Di wilayah Bandung, nama Jalan Majapahit dijadikan nama jalan yang diapit Gasibu dan Pullman Hotel, sedangkan Jalan Hayam Wuruk akan menjadi pengganti nama Jalan Terusan Buahbatu.
Begitu pun sebaliknya, Pajajaran dan Siliwangi menjadi nama jalan di Tanah Jawa karena hal yang sama.
"Sekarang sudah ada Jalan Siliwangi dan Jalan Pajajaran di Yogyakarta dan Surabaya," kata Aher saat masih mejabat Gubernur Jabar pada, Senin (7/5/2018) lalu.
Aher menilai sudah bukan saatnya lagi mempertahkan isu-isu emosional dari masa lalu, termasuk mengungkit-ungkit peristiwa Pasundan Bubat, atau Perang Bubat pada abad ke-14.
Peristiwa tersebut baru ditulis dua abad setelahnya, yakni pada abad ke-16 dalam sebuah karya sastra berjudul Kidung Sundayana.
Sengan jeda dua abad, informasi secara rinci mengenai peristiwa perang tersebut hampir tidak mungkin diketahui.
Kalau pun kemudian ada tulisan yang mengisahkan peristiwa tersebut secara lengkap, hampir dipastikan bobot imajinasi dari karya tersebut jauh lebih besar ketimbang bobot historisnya.

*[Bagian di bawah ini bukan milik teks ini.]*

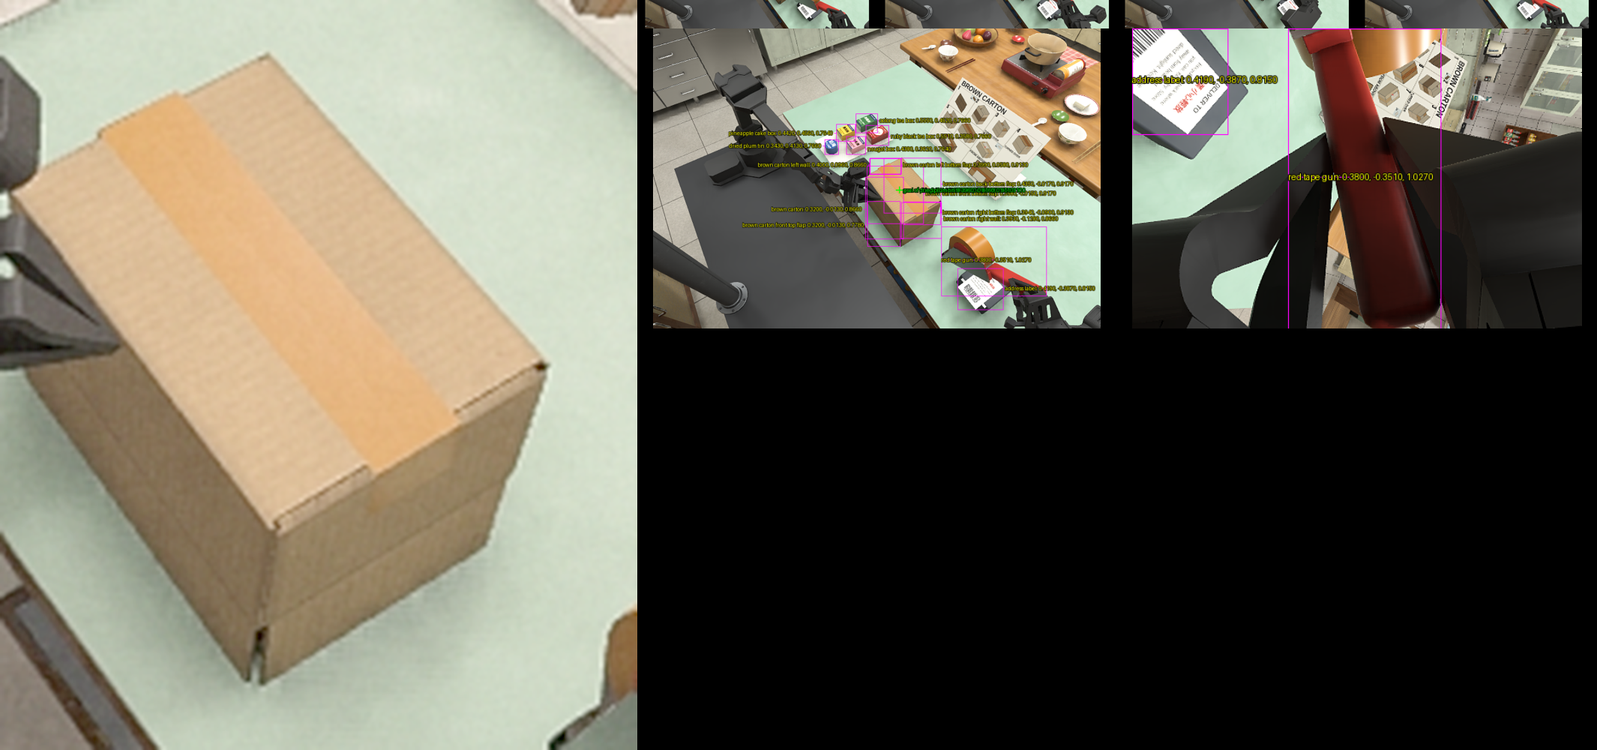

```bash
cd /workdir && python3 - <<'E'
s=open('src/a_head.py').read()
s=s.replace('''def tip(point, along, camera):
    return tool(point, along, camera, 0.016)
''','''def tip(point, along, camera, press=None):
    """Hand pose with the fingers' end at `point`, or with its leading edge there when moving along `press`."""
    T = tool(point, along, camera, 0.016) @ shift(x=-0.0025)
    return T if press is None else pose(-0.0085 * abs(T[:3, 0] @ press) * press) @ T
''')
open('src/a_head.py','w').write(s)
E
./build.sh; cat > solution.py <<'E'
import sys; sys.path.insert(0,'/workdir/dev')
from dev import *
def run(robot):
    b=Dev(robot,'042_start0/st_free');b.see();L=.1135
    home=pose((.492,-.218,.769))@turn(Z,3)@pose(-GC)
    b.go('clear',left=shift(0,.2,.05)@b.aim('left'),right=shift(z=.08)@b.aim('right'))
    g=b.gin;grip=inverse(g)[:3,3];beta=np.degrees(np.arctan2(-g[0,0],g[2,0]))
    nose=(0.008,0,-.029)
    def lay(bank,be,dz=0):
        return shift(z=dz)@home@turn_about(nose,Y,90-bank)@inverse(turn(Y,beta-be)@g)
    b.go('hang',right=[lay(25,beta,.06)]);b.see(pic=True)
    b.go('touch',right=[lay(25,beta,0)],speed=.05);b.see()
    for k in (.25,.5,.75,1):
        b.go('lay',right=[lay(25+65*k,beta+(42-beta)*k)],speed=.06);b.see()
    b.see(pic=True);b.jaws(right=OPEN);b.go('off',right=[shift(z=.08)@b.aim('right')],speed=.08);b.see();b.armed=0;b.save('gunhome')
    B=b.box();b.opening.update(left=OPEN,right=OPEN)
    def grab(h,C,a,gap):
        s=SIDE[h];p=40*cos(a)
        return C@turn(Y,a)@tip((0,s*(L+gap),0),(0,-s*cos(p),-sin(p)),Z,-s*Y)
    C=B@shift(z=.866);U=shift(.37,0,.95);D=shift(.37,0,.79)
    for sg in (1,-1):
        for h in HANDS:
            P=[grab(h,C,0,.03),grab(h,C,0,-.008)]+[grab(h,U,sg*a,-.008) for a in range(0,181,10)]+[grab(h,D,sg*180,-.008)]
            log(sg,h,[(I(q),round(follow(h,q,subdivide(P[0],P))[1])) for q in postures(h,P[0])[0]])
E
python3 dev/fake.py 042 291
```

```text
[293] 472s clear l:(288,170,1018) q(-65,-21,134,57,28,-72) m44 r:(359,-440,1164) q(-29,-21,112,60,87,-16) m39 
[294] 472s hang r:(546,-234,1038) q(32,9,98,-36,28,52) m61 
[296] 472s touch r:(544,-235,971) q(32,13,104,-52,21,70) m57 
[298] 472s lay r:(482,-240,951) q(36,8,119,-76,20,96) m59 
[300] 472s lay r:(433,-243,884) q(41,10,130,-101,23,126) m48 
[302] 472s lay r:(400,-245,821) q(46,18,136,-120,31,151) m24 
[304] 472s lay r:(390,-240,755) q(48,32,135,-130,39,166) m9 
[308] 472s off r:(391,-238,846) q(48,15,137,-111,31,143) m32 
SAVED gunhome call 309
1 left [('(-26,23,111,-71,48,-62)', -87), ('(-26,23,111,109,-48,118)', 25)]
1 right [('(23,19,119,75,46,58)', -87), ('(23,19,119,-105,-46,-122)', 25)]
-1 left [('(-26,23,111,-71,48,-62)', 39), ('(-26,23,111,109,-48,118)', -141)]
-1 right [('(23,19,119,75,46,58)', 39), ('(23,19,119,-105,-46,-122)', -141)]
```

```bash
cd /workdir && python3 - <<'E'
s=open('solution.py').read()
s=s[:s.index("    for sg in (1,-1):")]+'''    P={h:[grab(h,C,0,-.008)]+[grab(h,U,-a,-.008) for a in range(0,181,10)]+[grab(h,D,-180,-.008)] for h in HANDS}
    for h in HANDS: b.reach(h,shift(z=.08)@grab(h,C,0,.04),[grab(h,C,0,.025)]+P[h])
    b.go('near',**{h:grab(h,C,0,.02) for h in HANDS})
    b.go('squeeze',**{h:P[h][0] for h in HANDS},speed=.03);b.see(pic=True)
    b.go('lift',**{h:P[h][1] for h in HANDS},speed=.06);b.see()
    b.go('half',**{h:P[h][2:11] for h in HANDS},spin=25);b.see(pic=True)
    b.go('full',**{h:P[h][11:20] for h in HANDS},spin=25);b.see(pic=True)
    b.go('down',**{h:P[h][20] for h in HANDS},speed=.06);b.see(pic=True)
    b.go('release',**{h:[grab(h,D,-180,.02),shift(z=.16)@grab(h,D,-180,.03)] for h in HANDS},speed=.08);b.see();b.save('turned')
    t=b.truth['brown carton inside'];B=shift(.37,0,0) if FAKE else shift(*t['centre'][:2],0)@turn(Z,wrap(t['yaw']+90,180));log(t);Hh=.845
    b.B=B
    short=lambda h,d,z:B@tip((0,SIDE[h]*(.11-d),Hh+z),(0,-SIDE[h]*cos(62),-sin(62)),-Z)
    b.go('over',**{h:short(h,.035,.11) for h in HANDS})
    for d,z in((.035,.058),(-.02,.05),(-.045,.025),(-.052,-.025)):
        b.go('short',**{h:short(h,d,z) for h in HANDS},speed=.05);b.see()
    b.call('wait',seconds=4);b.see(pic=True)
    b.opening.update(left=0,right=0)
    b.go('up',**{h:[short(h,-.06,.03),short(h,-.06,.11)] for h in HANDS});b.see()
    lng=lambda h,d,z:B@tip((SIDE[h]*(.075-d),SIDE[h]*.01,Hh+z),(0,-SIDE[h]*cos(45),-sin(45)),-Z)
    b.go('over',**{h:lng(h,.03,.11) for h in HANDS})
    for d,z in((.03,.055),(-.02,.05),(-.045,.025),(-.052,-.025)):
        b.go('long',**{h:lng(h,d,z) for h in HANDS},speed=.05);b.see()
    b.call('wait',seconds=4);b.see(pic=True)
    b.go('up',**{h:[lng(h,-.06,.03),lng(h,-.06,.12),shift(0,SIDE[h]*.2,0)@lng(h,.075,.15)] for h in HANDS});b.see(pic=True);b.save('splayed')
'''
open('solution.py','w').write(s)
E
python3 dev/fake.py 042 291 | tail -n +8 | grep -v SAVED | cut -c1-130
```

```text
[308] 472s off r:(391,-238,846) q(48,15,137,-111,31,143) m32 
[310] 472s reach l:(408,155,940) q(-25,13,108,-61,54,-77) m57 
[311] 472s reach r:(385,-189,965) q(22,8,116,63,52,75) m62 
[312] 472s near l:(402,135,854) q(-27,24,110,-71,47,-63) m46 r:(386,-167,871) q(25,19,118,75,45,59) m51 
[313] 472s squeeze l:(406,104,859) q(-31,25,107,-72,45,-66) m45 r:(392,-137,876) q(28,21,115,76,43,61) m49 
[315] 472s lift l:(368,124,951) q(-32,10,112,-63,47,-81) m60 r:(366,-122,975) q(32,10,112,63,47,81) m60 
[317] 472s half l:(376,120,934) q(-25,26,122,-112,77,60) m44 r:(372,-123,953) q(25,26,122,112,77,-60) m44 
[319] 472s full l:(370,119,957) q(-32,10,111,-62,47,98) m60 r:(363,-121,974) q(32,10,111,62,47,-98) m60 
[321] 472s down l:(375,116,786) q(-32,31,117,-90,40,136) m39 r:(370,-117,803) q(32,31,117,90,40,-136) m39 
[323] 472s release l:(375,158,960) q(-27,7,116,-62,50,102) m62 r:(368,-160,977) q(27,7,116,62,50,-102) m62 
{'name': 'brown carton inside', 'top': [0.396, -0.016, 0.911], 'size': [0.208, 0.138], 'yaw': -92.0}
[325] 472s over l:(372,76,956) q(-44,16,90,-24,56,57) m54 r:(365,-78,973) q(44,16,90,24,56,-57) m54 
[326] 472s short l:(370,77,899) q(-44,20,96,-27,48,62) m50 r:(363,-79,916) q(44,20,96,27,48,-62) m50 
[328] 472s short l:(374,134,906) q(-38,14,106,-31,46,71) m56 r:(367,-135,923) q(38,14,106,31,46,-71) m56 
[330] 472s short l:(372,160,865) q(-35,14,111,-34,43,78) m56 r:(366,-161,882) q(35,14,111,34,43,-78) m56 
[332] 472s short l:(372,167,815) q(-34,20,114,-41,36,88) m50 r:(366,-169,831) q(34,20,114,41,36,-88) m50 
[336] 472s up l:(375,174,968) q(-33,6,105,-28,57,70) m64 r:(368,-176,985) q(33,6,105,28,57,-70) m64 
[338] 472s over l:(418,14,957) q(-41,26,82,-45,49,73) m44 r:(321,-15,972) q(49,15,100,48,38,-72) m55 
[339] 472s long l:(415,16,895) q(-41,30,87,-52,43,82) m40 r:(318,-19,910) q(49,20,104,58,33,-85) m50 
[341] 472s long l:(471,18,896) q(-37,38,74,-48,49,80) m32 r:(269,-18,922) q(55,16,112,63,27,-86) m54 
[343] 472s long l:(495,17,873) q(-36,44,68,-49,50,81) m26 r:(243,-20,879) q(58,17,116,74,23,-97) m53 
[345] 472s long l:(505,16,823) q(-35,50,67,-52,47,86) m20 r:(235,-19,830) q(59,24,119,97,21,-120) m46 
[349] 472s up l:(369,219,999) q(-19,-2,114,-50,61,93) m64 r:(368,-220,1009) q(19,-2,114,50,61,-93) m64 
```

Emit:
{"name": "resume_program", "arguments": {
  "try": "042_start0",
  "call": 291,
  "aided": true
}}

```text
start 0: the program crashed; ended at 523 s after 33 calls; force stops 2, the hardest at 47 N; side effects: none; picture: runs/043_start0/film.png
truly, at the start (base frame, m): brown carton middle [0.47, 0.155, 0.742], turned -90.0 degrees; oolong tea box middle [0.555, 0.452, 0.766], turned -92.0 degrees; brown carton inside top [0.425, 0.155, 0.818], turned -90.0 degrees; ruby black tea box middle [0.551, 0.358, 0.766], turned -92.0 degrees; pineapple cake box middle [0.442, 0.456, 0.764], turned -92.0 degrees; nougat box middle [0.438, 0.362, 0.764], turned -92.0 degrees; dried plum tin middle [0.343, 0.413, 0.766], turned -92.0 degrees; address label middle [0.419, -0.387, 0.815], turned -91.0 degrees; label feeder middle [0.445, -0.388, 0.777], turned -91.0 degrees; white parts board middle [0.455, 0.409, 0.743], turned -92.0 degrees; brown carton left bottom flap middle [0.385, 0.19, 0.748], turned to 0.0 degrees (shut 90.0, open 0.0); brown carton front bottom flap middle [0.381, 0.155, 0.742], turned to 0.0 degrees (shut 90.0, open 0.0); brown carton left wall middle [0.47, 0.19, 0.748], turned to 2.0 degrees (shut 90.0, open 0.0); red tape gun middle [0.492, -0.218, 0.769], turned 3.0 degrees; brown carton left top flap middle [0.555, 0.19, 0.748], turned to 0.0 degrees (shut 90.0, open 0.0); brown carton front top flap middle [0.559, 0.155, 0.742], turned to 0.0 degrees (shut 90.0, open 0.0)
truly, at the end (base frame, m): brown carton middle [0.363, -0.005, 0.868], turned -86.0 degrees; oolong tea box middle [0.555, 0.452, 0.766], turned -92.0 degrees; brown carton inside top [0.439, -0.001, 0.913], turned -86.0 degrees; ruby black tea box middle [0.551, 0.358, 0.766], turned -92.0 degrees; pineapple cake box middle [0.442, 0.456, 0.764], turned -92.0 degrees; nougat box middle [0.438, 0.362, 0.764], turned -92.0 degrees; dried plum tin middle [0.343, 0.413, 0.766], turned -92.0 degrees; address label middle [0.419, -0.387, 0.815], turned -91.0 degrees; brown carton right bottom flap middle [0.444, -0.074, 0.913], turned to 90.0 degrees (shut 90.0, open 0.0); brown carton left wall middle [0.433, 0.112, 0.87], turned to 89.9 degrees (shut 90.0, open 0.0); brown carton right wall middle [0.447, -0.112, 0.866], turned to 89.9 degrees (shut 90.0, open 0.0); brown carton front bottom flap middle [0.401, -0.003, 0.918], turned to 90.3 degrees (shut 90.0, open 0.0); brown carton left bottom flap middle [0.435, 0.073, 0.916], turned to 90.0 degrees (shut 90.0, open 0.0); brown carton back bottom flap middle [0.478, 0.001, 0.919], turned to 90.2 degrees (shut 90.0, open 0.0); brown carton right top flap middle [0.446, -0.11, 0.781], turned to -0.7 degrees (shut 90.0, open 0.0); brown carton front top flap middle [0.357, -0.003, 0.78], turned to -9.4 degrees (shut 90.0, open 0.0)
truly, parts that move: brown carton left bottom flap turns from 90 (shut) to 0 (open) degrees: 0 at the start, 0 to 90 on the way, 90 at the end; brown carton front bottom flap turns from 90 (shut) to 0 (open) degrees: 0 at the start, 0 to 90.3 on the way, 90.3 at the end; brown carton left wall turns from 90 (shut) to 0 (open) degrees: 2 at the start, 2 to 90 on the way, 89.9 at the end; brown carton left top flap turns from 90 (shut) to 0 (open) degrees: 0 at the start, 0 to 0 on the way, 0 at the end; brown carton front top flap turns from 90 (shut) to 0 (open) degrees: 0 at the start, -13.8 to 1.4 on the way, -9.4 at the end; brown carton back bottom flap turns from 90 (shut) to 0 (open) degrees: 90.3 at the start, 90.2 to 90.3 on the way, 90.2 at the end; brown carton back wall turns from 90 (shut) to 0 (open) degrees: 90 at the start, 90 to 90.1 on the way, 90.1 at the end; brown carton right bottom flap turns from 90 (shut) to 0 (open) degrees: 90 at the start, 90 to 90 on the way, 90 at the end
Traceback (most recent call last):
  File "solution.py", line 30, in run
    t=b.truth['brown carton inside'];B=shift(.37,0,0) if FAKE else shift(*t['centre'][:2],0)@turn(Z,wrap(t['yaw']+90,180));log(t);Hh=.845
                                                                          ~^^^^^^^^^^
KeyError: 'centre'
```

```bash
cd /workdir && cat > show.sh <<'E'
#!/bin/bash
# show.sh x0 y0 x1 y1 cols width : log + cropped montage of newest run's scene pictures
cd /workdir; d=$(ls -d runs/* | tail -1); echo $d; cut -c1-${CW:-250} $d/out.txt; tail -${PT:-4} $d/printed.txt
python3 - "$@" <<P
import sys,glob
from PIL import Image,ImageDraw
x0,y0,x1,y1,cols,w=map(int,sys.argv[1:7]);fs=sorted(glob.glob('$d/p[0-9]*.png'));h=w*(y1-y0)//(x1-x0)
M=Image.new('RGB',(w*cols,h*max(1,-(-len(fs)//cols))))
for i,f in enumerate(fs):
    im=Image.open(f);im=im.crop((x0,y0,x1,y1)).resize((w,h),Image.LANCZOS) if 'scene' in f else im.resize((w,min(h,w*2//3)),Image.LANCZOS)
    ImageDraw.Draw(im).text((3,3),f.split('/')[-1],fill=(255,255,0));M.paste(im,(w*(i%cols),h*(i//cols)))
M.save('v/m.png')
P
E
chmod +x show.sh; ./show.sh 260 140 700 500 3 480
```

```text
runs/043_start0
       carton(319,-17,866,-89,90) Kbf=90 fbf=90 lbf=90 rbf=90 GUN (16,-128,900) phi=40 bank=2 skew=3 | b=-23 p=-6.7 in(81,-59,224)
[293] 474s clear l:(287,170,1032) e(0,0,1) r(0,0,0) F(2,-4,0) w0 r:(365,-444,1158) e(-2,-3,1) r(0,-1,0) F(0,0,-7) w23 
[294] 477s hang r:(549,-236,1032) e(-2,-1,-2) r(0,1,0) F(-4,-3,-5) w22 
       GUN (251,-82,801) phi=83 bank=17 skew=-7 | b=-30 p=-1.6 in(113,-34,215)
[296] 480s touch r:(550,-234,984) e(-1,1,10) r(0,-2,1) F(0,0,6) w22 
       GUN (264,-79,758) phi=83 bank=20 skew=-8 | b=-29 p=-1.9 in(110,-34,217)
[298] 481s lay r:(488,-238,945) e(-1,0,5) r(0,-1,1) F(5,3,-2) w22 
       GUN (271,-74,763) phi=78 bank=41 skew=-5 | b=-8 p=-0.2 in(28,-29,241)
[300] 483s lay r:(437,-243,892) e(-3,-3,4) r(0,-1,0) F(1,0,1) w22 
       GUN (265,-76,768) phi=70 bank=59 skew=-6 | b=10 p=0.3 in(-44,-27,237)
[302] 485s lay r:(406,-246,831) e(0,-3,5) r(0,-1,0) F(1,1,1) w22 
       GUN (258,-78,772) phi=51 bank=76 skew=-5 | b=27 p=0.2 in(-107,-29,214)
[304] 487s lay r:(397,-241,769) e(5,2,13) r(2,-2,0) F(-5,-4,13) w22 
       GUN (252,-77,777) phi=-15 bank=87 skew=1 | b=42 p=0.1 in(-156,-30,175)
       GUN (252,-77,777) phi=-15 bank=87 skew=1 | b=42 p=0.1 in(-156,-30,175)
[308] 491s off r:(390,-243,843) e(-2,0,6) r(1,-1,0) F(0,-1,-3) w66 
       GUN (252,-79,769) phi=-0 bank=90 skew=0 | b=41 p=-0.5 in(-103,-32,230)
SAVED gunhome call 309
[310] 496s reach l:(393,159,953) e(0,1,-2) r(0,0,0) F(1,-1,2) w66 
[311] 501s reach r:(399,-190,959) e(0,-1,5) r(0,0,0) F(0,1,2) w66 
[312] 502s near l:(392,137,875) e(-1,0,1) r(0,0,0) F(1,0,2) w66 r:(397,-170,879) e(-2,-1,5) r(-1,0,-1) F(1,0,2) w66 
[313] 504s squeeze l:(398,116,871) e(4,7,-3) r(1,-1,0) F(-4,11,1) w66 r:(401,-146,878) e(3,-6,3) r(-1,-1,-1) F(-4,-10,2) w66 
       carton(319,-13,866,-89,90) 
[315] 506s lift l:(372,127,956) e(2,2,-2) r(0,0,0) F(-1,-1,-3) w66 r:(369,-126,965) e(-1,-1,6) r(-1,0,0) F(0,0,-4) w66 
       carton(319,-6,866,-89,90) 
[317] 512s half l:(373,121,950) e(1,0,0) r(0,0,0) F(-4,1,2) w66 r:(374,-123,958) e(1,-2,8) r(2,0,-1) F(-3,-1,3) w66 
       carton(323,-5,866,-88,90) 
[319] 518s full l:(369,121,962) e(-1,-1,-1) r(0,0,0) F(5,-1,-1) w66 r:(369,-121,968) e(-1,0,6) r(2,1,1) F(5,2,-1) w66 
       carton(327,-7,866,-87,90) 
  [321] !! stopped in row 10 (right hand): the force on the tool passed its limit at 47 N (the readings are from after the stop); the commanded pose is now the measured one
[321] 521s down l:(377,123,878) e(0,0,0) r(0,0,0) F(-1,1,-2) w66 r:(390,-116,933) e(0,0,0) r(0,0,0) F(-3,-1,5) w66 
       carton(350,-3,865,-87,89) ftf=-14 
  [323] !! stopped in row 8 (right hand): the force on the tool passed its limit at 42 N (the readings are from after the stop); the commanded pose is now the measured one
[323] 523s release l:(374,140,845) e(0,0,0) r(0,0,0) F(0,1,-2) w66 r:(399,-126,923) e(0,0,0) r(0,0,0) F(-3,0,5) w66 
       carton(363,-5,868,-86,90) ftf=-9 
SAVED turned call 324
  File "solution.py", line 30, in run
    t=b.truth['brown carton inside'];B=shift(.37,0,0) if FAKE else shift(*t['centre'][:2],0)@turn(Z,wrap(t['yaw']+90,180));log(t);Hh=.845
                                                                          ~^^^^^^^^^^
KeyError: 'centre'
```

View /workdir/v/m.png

"Pasundan Bubat adalah sejarah, fakta empiris yang tidak terhapus dari catatan Bangsa Indonesia. Peristiwa Pasundan Bubat tidak boleh dilupakan, tapi maafkanlah. Hilangkan dendam sejarah, berdamailah dengan sejarah, jadikanlah sebagai pelajaran agar kejadian buruk di masa lalu tidak terulang di masa depan," ungkapnya.